Arteriovenous Malformation (AVM) Causes Collapse of Baseball Manager

Doctor's View Archive

On June 13, 1999, the Houston Astros baseball team manager Larry Dierker suffered a "seizure" during a game with the San Diego Padres.

"In a frightening scene, Dierker collapsed in the dugout in the eighth inning and members of the Astros and paramedics rushed to his aid," according to Reuters news service. "With players openly weeping and praying for his recovery, Dierker was removed from the field via ambulance."

An Astros spokesman said Dierker had suffered a grand mal seizure, "which affects the entire body," adding that the "condition is not heart-related....His blood sugar was normal, which is also an encouraging sign...(and Dierker) had been attempting to reduce his use of chewing tobacco."

On June 15, the Associated Press reported that Larry Dierker had successful surgery to remove a tangled mass of blood vessels in his brain that caused him to have the seizure in the dugout two days earlier.

"Dr.
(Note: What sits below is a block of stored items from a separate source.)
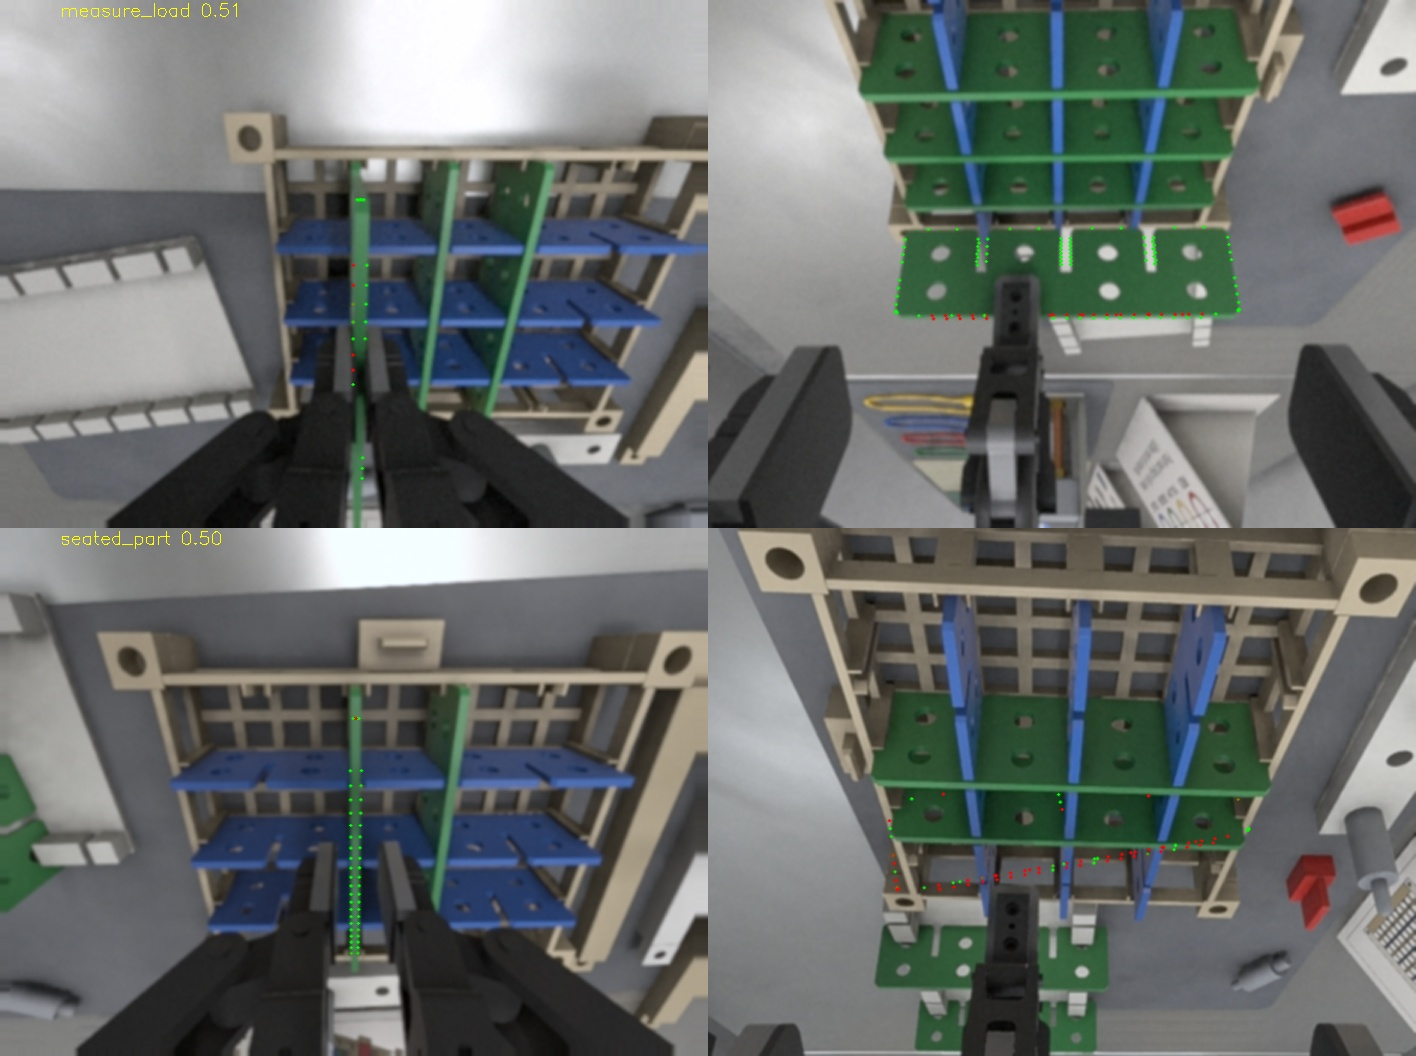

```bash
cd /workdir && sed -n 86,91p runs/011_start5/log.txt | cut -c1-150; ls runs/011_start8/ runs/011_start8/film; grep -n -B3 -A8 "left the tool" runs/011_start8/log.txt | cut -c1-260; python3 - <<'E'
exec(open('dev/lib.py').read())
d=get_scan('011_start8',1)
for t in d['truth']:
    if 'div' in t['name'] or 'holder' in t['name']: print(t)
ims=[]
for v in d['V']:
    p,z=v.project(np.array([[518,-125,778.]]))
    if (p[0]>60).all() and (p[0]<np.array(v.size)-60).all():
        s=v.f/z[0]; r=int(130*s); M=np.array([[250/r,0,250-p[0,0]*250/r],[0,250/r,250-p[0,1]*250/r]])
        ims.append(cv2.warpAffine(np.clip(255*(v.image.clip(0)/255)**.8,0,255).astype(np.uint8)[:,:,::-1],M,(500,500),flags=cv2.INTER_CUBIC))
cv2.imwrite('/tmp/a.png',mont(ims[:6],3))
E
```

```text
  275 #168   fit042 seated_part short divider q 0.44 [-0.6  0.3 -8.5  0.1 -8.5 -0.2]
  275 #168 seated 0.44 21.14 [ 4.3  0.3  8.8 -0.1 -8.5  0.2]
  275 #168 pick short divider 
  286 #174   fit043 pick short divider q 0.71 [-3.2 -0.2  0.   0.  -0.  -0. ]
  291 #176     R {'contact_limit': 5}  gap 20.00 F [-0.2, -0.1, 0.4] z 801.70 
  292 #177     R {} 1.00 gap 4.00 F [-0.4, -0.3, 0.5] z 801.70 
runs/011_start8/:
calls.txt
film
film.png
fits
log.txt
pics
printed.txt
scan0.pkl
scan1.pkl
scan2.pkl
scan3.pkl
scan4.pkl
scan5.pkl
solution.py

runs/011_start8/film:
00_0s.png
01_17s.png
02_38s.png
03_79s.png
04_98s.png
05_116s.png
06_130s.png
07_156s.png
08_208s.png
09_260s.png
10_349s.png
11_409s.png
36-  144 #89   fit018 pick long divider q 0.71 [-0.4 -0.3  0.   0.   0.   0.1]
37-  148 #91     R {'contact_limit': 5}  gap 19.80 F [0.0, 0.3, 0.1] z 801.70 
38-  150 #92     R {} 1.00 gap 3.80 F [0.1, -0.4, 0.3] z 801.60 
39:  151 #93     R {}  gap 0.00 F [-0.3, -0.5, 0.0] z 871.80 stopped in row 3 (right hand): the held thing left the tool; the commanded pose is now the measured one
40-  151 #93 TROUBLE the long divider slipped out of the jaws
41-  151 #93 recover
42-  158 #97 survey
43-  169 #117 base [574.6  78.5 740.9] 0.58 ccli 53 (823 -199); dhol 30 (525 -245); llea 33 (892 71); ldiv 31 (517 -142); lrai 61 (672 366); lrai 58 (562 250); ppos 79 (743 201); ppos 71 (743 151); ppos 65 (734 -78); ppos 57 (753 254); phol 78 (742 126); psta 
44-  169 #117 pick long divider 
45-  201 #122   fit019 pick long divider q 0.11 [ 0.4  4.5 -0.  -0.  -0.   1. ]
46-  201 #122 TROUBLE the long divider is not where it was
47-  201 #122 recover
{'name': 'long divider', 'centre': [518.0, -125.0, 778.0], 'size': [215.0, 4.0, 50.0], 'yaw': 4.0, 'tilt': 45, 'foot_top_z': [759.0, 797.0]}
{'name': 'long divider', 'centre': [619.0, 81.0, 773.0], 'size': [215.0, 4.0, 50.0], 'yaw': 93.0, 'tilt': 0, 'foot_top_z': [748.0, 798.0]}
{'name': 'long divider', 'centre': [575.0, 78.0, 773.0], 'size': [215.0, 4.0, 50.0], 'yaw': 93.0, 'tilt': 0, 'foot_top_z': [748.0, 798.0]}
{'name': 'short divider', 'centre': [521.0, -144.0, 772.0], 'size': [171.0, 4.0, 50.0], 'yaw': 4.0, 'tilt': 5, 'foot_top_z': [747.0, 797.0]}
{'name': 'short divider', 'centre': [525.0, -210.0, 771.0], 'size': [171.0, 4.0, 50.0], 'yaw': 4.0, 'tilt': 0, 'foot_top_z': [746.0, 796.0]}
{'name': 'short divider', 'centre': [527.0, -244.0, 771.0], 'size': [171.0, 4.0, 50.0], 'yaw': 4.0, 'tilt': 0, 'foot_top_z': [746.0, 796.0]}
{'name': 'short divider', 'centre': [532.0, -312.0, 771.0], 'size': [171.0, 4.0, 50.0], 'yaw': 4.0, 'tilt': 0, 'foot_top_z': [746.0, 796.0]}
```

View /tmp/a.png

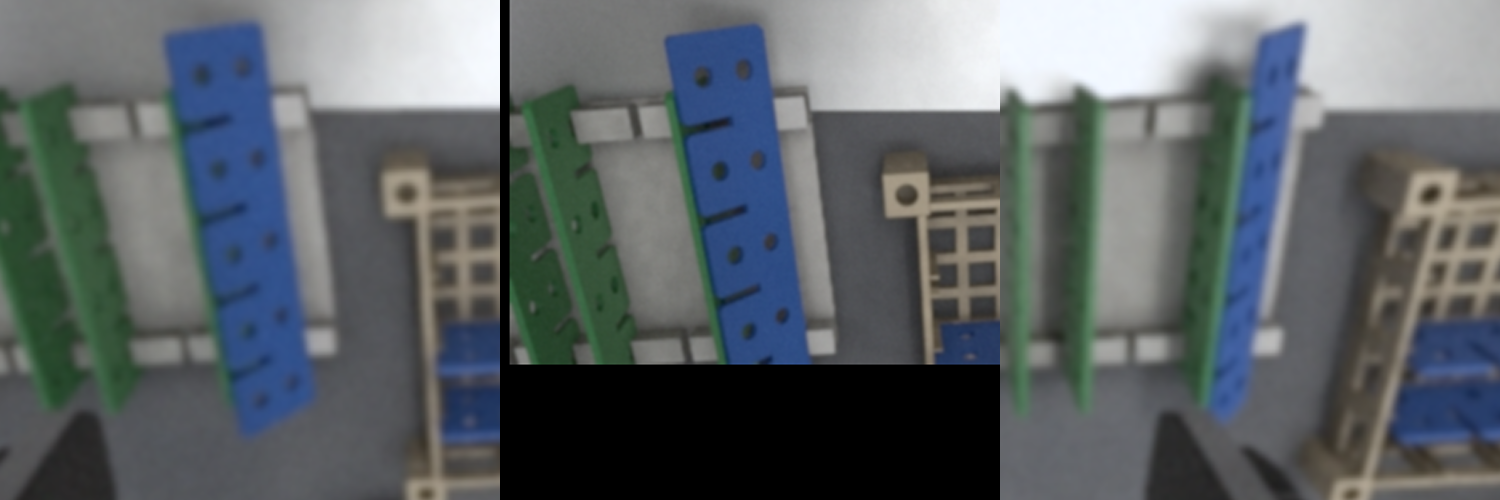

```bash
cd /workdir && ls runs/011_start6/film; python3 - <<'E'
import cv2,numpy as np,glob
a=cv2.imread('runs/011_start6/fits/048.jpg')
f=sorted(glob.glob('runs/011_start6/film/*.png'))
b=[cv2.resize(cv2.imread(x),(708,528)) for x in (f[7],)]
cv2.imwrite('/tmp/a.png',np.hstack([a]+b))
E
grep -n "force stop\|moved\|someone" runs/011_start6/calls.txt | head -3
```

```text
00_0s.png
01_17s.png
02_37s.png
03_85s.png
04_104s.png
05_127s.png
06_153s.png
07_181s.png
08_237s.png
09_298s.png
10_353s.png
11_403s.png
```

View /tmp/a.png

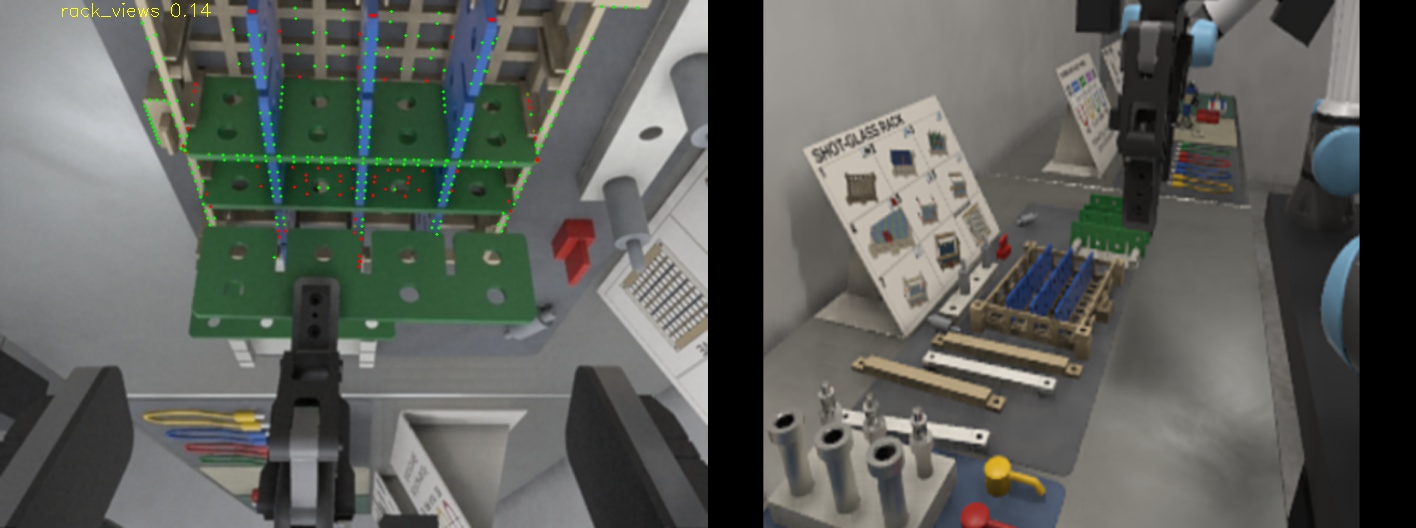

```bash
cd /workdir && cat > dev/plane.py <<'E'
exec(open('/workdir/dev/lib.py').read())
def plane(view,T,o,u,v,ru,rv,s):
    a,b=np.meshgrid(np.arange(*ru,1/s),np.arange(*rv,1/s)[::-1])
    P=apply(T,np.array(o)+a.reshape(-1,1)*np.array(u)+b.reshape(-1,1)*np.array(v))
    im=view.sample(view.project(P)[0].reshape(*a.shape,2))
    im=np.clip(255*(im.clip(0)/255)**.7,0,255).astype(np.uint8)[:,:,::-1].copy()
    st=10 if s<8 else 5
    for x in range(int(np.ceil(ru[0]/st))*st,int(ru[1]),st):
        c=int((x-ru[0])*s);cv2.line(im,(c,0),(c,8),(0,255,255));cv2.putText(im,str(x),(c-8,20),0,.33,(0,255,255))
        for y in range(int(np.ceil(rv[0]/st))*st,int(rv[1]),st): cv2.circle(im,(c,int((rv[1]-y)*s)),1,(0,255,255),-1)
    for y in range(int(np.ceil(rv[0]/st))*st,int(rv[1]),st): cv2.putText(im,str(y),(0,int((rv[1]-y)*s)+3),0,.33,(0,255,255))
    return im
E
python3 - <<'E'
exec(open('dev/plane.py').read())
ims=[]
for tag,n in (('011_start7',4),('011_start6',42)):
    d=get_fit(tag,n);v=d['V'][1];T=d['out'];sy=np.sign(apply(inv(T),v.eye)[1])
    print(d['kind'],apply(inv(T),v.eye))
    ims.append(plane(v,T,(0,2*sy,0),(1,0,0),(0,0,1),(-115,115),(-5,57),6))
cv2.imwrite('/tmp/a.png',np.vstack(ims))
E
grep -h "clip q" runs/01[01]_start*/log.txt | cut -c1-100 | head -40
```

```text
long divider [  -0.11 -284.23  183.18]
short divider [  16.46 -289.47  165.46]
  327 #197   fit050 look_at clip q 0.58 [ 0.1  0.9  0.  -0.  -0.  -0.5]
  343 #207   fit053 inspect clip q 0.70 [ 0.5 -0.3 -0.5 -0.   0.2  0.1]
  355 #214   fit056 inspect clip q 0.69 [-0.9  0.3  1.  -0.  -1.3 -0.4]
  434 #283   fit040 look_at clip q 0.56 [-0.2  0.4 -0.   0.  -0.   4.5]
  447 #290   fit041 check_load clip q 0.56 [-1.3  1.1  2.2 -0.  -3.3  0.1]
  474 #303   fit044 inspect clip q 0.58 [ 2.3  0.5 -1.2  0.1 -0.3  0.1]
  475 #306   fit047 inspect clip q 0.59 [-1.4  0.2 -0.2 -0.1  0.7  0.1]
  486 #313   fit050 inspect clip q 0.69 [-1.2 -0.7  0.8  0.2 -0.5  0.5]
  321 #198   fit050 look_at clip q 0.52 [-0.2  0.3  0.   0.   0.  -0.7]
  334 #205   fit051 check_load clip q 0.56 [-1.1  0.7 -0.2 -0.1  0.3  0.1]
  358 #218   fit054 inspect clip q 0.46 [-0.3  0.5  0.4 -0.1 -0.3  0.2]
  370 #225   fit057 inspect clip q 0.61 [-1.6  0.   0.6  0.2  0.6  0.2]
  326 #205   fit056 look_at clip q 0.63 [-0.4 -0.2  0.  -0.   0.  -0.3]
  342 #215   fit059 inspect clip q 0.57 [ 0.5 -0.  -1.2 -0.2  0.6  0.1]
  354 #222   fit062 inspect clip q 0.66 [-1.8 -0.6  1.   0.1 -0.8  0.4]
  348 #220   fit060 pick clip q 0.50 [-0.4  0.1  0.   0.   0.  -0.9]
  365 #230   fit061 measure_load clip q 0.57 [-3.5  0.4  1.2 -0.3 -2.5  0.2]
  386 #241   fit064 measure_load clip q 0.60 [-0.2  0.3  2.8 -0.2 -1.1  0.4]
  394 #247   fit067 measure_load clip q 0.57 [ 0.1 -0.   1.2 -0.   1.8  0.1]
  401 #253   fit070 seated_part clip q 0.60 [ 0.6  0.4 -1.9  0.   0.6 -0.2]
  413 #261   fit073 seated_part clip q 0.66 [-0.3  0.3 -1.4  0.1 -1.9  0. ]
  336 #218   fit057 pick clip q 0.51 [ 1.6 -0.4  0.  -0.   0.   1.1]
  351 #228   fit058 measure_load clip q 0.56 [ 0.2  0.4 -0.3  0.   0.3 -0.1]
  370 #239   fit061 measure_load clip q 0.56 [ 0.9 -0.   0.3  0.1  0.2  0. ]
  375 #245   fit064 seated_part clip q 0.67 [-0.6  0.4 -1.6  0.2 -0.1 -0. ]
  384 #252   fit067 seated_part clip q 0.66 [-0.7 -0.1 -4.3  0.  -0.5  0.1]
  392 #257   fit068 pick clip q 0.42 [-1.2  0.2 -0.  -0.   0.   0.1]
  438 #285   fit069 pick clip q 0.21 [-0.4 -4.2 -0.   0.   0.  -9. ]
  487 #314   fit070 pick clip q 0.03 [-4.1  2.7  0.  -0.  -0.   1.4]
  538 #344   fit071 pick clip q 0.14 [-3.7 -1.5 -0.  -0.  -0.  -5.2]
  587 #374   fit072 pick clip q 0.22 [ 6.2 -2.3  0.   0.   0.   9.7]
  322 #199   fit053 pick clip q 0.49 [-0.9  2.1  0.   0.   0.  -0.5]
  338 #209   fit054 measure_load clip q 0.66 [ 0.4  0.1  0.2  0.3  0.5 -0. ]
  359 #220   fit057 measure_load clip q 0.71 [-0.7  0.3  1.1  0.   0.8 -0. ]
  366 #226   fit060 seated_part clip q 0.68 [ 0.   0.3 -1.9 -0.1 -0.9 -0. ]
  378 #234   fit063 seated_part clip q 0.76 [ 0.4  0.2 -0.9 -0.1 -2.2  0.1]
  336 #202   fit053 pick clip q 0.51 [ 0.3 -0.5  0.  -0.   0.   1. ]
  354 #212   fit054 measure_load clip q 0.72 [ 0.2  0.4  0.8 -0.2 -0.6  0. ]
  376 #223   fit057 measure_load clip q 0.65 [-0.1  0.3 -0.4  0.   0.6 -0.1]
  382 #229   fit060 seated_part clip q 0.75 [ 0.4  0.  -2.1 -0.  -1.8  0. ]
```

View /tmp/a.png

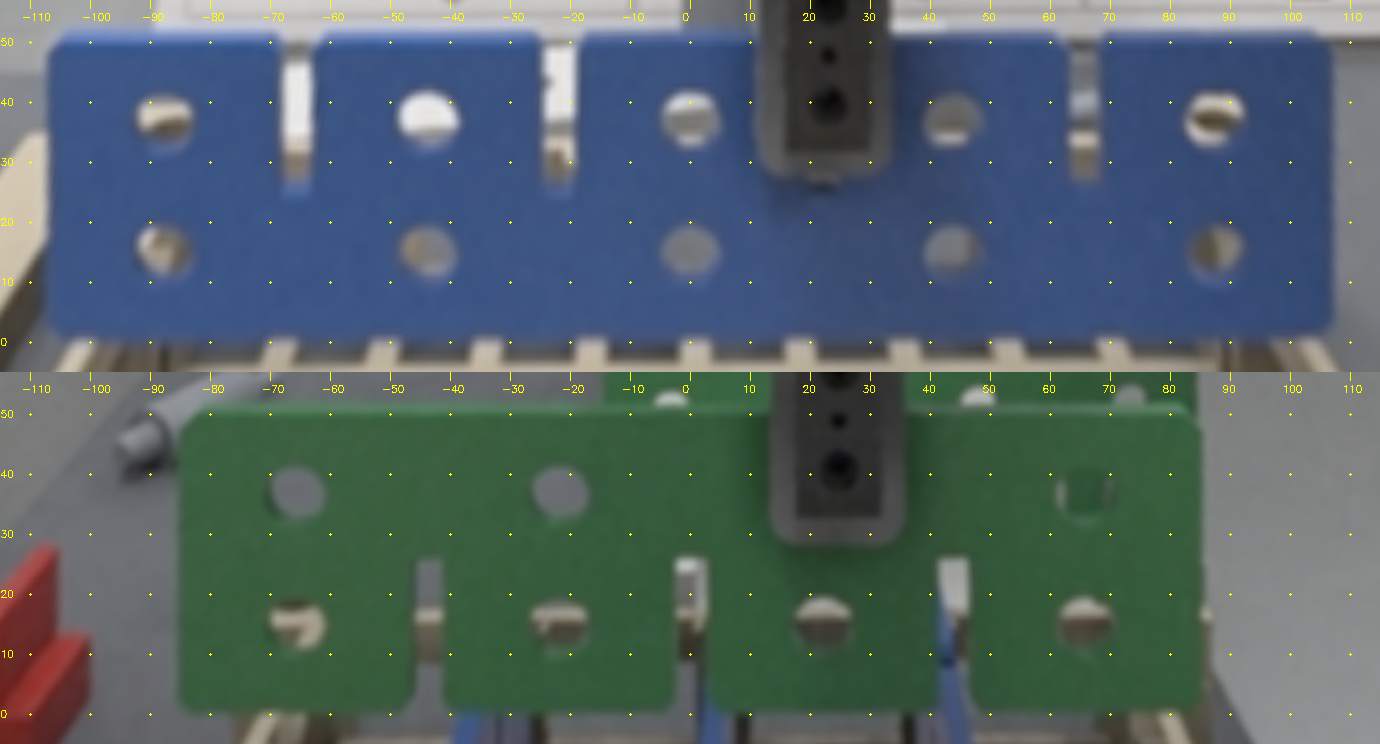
Rob Parrish said the 5 1/2-hour procedure to remove the mass, called an arteriovenous malformation, went smoothly." The area of malformed vessels had been removed. "Having an AVM that ruptures is certainly life threatening."

An arteriovenous malformation (AVM) is a congenital disorder, which means that is present at birth or really well before birth. The disorder involves blood vessels in the brain, brainstem, or spinal cord. There is characteristically a complex tangle of abnormal arteries and veins that are connected by one or more abnormal pathways (fistulas).

The fistulas in the AVM permit high-speed, high-flow shunting of blood from the arterial to the venous side of the circulation. This shunting causes low blood pressure (hypotension) in the arterial vessels feeding the AVM and neighboring areas of the brain that they normally supply with blood.

AVMs typically cause problems before the age of 40. The most common symptoms of AVM include bleeding (hemorrhaging), seizures, headaches, and neurological problems such as paralysis or loss of speech, memory, or vision. The frequency of hemorrhage occurence, depending on the particular study, has been reported to range from 30- 82%. AVM rupture accounts for 2% of all strokes.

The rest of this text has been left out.